If you’re an investor in Nintendo you might want to check on your portfolio right about now, because odds are it just took a big hit. That’s because Nintendo’s stock took a dive today, the biggest in 25 years, after investors seemingly remembered that Nintendo isn’t actually the company behind Pokémon GO.
Shares in Nintendo dropped by 18% at market close today, wiping out more than $6.5 billion in the company’s market value. The market panic seems to have ensued after Nintendo put out a press release on Friday, announcing that Pokémon GO, the current gaming fad that has taken the world by storm, would only have a “limited” impact on the company’s bottom line.
Pokémon GO was recently launched to much anticipation around the world, as the mixed reality video game quickly exploded in popularity. The title, becoming an instant hit, also brought investors knocking on Nintendo’s door, whose stock nearly doubled since the app launched. Apparently the fact that Nintendo is only a small investor in Niantic, the company that actually made Pokémon GO, escaped most investors, despite being widely-known and reported.

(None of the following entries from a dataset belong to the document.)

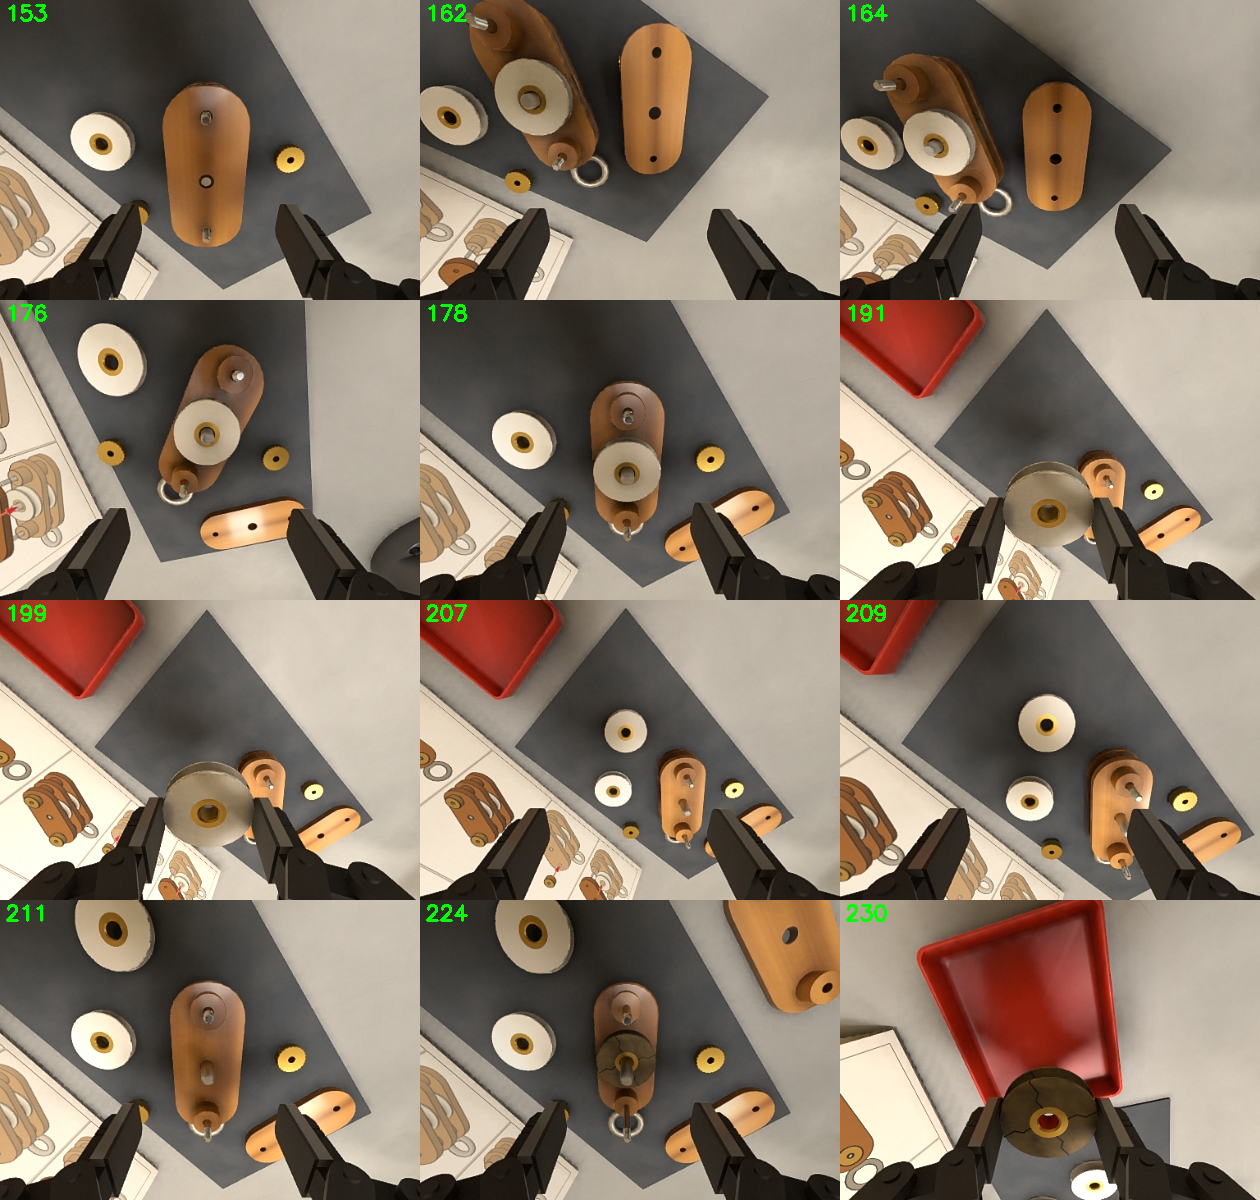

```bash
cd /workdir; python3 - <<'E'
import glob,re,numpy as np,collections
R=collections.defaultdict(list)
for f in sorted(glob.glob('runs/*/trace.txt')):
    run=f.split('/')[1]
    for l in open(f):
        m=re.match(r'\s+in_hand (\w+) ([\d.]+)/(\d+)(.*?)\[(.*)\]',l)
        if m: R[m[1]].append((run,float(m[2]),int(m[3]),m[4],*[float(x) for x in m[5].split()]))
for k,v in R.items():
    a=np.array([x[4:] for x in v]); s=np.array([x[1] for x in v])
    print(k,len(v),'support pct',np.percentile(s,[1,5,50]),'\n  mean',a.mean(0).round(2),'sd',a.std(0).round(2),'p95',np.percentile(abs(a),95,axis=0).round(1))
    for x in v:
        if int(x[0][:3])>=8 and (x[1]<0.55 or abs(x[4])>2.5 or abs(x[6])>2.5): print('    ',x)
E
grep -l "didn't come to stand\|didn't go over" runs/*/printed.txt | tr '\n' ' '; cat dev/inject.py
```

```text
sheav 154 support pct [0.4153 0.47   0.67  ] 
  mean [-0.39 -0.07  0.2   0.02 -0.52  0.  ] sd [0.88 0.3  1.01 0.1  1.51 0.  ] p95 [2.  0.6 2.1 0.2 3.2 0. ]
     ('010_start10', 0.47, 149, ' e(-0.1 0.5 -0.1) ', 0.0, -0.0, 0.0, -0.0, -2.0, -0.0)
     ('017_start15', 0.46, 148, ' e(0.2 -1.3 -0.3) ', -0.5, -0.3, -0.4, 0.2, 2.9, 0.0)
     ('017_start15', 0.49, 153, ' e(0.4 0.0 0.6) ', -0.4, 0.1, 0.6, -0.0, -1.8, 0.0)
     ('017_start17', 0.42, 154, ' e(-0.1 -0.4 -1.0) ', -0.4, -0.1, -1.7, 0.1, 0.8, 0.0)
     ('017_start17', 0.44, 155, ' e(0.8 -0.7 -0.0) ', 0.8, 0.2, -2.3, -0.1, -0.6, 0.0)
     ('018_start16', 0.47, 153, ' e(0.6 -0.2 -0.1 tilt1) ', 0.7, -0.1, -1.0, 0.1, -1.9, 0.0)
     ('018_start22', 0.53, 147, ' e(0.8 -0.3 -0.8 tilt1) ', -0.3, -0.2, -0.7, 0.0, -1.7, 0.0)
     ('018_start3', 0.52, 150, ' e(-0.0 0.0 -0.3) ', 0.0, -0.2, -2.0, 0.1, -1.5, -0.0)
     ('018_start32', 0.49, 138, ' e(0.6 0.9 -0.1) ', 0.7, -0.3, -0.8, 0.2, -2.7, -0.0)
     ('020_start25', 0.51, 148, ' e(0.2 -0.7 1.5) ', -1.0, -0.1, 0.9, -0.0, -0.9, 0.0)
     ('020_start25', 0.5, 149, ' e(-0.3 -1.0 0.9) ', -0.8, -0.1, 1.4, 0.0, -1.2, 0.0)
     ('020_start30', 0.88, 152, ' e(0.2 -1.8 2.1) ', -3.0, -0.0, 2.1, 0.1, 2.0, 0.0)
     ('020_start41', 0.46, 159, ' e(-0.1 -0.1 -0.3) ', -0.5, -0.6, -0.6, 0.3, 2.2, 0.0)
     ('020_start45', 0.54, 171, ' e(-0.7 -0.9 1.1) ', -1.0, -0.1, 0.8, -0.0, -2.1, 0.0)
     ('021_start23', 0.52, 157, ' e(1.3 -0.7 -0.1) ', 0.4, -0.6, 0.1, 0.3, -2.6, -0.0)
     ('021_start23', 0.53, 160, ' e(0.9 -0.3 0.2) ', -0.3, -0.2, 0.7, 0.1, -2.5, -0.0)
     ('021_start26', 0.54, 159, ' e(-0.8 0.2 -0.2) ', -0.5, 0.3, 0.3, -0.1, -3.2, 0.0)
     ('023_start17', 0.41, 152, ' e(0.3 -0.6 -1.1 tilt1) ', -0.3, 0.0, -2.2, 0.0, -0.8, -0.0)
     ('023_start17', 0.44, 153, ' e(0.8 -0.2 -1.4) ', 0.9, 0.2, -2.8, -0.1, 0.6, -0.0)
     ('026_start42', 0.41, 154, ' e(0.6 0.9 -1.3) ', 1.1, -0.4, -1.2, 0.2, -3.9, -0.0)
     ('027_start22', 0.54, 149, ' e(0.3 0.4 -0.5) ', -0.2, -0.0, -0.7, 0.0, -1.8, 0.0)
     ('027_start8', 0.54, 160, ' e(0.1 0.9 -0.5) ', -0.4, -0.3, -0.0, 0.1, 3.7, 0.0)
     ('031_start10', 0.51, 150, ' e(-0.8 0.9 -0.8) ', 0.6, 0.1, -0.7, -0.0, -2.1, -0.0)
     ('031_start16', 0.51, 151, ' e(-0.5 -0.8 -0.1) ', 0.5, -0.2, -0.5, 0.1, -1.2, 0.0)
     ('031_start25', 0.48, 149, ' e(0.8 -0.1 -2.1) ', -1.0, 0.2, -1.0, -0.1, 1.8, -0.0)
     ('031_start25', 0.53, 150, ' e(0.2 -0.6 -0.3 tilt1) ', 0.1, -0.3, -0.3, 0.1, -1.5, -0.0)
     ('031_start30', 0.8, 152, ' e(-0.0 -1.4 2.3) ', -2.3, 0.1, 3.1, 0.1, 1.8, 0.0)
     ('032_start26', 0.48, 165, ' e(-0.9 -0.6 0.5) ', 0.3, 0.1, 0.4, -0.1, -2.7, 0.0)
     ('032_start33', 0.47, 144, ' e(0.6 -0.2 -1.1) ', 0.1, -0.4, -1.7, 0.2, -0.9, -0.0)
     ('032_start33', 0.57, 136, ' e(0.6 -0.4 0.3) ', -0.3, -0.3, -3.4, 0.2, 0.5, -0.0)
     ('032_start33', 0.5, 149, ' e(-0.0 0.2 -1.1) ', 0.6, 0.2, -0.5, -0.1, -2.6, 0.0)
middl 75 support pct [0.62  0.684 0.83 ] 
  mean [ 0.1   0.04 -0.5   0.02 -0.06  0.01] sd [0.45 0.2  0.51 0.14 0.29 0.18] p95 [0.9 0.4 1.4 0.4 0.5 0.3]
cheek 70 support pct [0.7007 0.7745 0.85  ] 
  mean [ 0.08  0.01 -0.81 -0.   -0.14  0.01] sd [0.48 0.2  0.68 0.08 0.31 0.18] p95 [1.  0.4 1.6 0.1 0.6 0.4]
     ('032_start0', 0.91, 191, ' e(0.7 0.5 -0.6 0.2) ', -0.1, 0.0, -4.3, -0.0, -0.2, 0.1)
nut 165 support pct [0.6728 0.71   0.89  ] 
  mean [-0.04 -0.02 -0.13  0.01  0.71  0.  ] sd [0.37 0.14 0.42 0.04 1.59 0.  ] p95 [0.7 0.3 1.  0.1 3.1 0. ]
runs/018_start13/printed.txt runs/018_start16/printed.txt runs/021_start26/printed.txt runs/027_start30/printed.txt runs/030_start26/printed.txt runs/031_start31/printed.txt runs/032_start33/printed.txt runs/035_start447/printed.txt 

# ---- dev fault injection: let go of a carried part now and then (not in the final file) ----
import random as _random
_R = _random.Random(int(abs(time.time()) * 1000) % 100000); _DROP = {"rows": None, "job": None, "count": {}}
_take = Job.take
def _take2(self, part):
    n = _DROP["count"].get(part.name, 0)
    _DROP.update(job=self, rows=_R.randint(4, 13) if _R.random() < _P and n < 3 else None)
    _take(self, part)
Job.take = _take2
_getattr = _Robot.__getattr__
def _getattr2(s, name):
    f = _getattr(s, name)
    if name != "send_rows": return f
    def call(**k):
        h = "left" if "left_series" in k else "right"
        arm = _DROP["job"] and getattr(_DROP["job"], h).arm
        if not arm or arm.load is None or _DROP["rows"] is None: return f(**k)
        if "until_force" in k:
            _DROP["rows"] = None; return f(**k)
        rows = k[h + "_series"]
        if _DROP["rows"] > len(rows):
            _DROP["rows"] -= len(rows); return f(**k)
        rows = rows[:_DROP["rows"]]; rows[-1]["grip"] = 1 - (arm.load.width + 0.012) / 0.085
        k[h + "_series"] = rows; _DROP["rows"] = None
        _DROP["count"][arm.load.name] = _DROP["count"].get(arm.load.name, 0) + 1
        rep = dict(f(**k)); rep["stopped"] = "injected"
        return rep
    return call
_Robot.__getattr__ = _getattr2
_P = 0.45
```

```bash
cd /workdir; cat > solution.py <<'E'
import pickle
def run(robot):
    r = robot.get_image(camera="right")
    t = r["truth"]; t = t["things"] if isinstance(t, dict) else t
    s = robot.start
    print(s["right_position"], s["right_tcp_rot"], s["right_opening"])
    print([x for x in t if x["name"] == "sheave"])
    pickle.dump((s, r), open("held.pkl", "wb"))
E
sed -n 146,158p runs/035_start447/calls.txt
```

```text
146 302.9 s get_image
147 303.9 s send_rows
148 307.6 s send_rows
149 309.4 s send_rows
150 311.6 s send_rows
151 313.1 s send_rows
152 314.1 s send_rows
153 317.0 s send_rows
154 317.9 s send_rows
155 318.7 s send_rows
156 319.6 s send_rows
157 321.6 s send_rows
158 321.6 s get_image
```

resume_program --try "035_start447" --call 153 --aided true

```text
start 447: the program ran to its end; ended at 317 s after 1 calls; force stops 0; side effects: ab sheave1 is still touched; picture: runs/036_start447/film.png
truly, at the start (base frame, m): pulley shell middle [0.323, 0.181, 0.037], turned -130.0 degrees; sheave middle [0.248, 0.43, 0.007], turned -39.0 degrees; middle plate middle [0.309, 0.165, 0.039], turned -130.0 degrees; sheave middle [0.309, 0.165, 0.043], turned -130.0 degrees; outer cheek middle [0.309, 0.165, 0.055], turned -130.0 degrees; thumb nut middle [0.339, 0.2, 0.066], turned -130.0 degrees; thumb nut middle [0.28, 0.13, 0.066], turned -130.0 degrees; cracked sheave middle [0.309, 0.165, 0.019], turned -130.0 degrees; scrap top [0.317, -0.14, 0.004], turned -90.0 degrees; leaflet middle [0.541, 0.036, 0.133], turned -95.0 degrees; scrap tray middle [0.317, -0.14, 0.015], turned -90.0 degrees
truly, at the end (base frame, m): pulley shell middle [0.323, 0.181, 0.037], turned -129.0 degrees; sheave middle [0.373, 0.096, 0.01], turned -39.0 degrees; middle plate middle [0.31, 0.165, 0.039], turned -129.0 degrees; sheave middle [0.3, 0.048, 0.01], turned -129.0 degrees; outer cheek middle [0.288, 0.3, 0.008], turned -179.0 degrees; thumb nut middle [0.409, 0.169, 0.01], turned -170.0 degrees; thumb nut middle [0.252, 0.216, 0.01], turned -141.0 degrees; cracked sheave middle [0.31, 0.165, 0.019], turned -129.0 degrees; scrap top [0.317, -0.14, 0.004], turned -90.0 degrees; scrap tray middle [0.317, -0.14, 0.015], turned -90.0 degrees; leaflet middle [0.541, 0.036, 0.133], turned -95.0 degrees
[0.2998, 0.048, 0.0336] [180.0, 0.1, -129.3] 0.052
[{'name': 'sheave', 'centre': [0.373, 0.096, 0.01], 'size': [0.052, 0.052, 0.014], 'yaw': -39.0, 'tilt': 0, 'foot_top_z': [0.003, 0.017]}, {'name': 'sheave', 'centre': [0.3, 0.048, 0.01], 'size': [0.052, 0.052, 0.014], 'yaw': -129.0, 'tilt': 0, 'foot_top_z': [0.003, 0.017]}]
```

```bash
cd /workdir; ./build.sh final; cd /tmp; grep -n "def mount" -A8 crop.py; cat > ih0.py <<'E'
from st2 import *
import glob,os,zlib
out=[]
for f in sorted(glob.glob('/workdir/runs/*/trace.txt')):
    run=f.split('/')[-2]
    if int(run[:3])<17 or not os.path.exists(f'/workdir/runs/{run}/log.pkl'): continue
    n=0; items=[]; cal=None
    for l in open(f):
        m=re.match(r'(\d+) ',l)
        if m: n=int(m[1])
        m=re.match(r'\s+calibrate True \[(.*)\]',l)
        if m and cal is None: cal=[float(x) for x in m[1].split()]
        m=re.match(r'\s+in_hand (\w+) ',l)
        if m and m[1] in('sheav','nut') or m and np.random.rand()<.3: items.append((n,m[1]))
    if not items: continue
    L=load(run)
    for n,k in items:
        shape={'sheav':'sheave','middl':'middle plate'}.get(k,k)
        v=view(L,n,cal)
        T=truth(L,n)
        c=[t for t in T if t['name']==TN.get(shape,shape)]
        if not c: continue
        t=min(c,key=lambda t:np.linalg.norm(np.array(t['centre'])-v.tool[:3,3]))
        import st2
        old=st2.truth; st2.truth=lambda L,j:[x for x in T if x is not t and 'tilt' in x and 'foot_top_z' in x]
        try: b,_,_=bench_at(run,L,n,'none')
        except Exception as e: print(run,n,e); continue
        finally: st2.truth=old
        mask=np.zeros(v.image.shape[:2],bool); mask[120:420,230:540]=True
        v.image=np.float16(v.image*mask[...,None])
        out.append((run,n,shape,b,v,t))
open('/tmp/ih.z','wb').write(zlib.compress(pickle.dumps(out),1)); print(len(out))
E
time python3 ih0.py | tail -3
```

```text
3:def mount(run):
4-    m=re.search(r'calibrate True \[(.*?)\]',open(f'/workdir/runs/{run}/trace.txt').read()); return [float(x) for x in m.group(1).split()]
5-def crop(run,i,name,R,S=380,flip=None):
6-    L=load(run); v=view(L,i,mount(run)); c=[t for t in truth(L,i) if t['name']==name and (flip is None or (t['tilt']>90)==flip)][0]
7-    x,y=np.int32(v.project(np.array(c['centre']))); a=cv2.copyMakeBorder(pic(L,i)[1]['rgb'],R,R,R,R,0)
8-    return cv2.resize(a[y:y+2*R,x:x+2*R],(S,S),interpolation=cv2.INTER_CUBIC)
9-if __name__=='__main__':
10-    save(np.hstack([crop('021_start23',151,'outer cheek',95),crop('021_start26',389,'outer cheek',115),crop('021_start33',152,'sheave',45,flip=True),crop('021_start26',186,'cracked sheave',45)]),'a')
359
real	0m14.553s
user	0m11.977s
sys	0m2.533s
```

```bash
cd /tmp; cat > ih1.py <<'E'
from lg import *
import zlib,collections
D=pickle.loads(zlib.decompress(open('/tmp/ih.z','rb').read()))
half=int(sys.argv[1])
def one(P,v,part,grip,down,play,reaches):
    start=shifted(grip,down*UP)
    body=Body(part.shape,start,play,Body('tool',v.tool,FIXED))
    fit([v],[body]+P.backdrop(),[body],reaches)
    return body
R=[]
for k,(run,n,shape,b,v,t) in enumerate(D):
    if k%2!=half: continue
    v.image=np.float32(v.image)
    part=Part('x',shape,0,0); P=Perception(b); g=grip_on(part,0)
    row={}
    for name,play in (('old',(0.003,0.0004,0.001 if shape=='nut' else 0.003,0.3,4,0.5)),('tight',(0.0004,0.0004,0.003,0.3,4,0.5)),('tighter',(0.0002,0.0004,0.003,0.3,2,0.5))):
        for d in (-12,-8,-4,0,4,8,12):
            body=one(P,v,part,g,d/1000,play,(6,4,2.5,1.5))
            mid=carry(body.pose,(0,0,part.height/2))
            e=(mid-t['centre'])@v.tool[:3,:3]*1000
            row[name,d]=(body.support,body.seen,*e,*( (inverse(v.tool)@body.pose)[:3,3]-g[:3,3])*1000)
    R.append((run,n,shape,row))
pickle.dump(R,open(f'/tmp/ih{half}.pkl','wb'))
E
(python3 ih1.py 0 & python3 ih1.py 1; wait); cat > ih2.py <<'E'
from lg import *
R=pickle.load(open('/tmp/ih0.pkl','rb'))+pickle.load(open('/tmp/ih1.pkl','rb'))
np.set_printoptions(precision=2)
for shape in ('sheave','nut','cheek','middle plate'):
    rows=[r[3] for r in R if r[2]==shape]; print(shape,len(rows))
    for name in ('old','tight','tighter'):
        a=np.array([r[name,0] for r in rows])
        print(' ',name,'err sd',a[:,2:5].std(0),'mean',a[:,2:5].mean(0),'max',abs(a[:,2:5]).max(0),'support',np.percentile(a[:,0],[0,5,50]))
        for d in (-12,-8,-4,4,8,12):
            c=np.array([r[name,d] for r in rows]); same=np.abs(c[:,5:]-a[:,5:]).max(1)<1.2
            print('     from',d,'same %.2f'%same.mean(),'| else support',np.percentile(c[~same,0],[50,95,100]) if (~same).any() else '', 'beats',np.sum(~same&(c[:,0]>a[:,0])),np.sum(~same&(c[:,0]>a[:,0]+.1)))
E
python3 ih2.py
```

By some estimates Nintendo only owns 13% of the Pokémon GO app from Niantic, leaving the company with little room for the explosive growth that investors were seemingly waiting for. While long-term, the success of Pokémon GO proves the value of Nintendo’s IP, the company warned that expectations were overinflated and that short-term earnings from the recent launch Japan had already been factored into the numbers.
Nintendo is expected to announce around $330 million in yearly profits come Wednesday when the company publishes its latest earnings report.